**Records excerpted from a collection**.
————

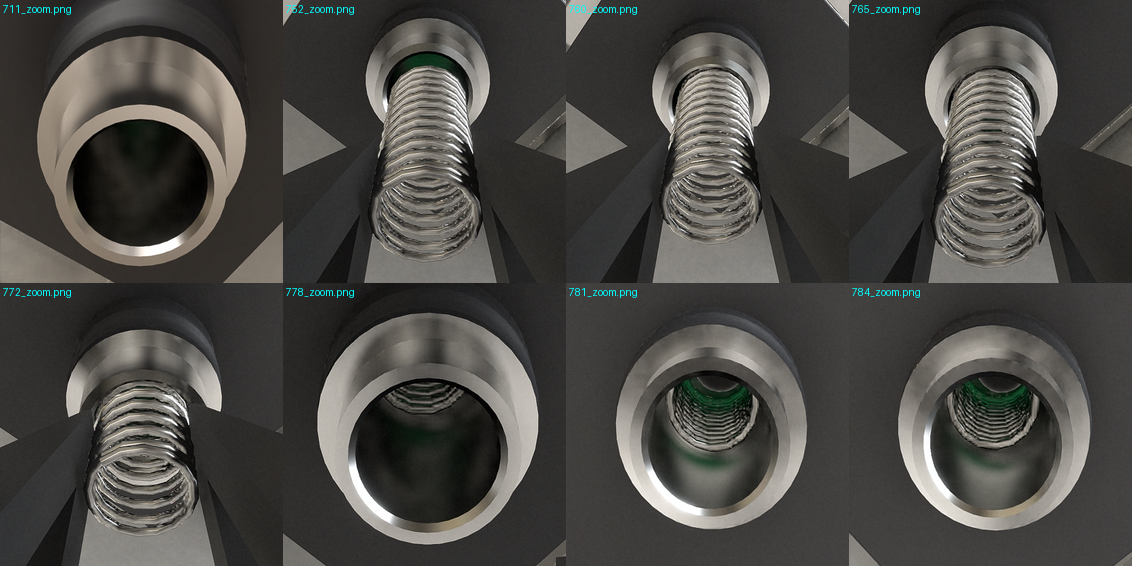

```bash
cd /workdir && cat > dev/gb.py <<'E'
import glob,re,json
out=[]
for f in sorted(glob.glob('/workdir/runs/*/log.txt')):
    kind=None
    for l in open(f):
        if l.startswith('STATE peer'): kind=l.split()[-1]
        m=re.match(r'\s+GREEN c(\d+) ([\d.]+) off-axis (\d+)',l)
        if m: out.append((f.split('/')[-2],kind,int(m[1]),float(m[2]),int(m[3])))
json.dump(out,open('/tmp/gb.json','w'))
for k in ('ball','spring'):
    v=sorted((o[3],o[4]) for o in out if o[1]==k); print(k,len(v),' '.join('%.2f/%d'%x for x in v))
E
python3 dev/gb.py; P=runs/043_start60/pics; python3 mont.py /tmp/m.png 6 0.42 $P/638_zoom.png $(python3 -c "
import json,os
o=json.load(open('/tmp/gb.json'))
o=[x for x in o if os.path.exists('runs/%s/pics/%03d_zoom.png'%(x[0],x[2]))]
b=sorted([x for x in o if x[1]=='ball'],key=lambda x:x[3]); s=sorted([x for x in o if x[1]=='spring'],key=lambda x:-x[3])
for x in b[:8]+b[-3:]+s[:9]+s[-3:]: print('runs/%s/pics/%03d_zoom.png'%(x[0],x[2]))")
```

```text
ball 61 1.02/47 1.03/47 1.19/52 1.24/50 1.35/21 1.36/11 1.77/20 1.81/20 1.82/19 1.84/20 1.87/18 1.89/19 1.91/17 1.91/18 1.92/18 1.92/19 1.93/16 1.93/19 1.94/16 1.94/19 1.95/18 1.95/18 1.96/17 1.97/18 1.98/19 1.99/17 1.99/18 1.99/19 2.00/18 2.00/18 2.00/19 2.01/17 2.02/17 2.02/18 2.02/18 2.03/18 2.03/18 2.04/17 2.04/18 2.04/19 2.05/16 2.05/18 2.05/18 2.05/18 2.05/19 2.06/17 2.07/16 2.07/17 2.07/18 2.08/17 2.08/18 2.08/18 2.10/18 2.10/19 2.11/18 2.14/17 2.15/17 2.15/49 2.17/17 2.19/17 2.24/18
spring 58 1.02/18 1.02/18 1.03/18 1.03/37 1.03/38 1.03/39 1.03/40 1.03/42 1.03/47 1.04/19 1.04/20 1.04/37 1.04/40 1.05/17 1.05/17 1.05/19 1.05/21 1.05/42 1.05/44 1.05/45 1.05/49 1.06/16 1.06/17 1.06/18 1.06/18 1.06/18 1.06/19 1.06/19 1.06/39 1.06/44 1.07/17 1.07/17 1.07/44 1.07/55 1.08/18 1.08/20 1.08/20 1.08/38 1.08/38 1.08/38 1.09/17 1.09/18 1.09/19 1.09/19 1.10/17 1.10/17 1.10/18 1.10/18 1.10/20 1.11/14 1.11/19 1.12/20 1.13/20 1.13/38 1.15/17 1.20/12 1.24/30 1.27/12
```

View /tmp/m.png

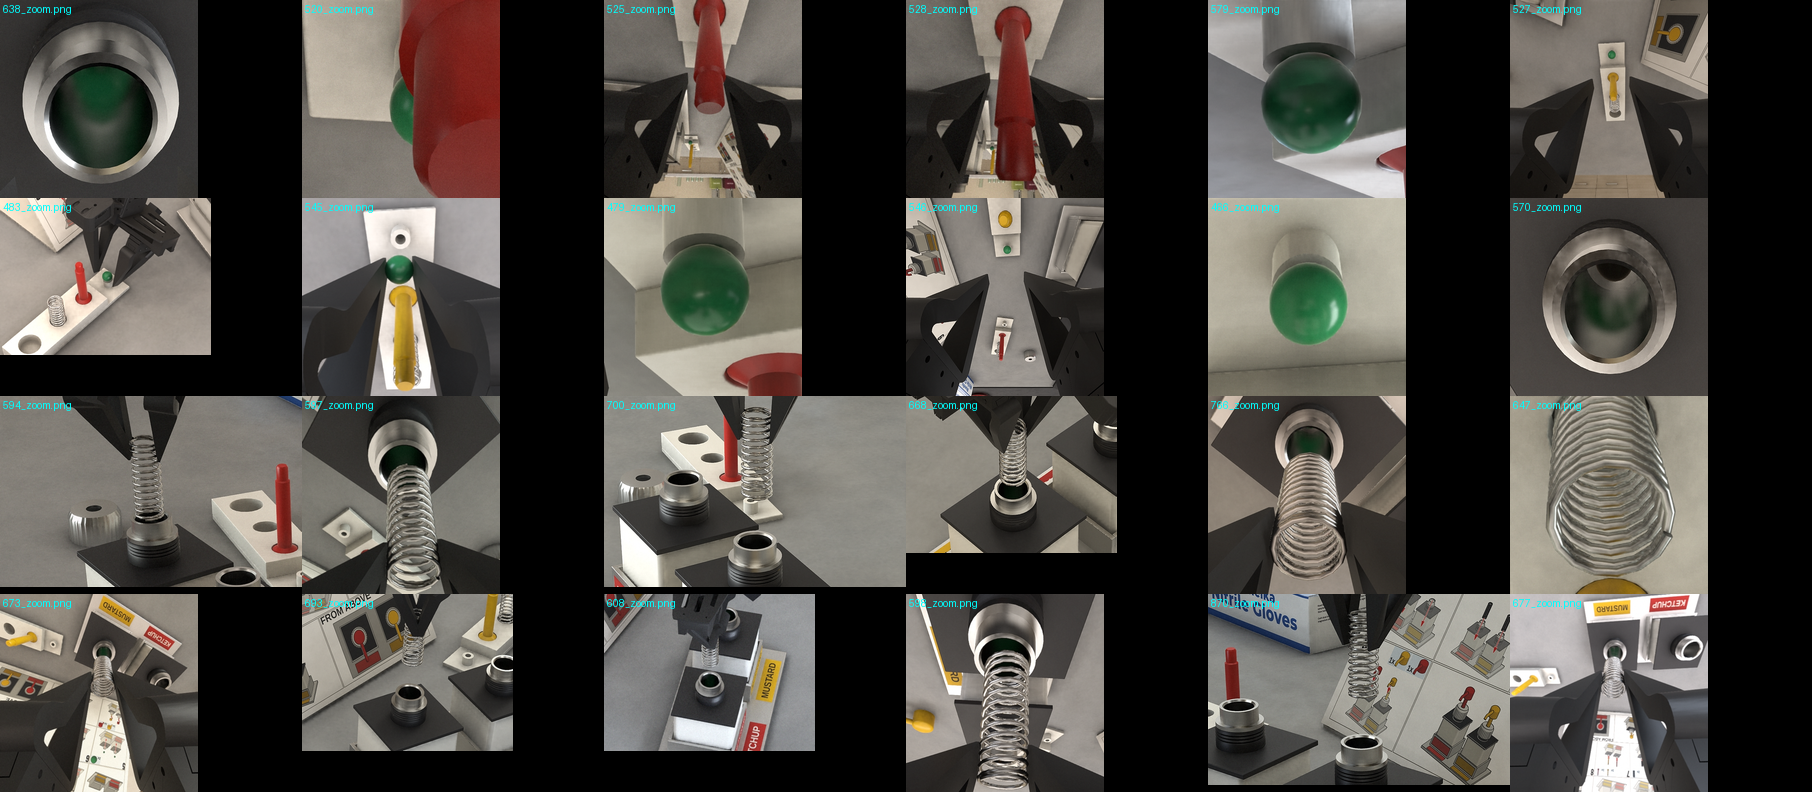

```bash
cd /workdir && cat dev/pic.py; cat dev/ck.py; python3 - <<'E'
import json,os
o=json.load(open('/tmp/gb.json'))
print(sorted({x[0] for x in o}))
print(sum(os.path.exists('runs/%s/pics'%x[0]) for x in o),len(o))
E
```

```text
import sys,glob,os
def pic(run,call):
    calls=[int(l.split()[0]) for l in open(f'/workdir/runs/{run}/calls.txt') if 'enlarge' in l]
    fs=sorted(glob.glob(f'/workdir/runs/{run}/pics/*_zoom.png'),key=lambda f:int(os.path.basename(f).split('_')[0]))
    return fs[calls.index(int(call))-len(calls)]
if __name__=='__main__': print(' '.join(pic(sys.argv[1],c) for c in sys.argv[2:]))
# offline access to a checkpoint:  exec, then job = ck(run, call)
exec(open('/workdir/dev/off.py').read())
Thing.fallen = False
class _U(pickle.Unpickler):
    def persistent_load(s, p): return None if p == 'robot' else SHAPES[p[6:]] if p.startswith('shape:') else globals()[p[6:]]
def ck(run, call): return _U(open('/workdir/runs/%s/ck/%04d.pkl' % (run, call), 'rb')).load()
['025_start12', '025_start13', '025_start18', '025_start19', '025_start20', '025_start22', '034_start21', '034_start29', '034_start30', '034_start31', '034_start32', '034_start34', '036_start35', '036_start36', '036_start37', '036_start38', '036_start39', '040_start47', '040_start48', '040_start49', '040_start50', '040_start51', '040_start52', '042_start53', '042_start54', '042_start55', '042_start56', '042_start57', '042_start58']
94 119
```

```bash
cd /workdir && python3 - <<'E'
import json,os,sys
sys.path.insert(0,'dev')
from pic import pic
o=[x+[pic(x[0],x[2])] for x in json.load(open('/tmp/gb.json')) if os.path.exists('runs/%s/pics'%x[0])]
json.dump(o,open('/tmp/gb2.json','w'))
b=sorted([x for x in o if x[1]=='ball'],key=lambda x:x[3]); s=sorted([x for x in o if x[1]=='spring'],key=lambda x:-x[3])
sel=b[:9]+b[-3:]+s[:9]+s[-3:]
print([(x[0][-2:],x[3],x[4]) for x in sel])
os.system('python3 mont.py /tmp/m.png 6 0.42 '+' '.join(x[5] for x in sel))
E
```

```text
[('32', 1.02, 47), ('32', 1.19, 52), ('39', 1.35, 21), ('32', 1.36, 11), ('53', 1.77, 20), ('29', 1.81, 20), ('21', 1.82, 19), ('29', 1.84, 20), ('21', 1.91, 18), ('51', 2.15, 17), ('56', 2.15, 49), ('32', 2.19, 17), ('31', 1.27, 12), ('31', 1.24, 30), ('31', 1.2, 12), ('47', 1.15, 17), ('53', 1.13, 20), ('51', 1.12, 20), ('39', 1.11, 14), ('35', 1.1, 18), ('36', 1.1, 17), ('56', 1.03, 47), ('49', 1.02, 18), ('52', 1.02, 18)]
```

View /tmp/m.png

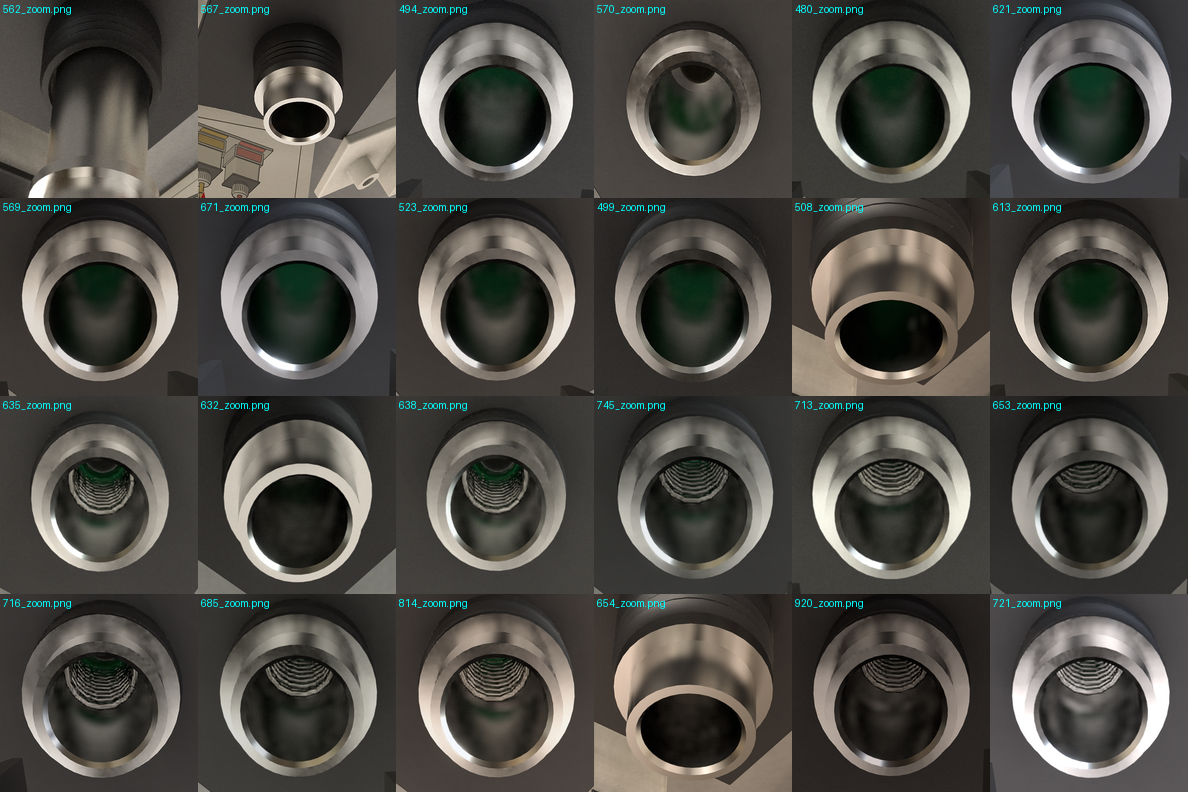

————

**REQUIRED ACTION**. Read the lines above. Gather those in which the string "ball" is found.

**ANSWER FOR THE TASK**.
for k in ('ball','spring'):
b=sorted([x for x in o if x[1]=='ball'],key=lambda x:x[3]); s=sorted([x for x in o if x[1]=='spring'],key=lambda x:-x[3])
ball 61 1.02/47 1.03/47 1.19/52 1.24/50 1.35/21 1.36/11 1.77/20 1.81/20 1.82/19 1.84/20 1.87/18 1.89/19 1.91/17 1.91/18 1.92/18 1.92/19 1.93/16 1.93/19 1.94/16 1.94/19 1.95/18 1.95/18 1.96/17 1.97/18 1.98/19 1.99/17 1.99/18 1.99/19 2.00/18 2.00/18 2.00/19 2.01/17 2.02/17 2.02/18 2.02/18 2.03/18 2.03/18 2.04/17 2.04/18 2.04/19 2.05/16 2.05/18 2.05/18 2.05/18 2.05/19 2.06/17 2.07/16 2.07/17 2.07/18 2.08/17 2.08/18 2.08/18 2.10/18 2.10/19 2.11/18 2.14/17 2.15/17 2.15/49 2.17/17 2.19/17 2.24/18
b=sorted([x for x in o if x[1]=='ball'],key=lambda x:x[3]); s=sorted([x for x in o if x[1]=='spring'],key=lambda x:-x[3])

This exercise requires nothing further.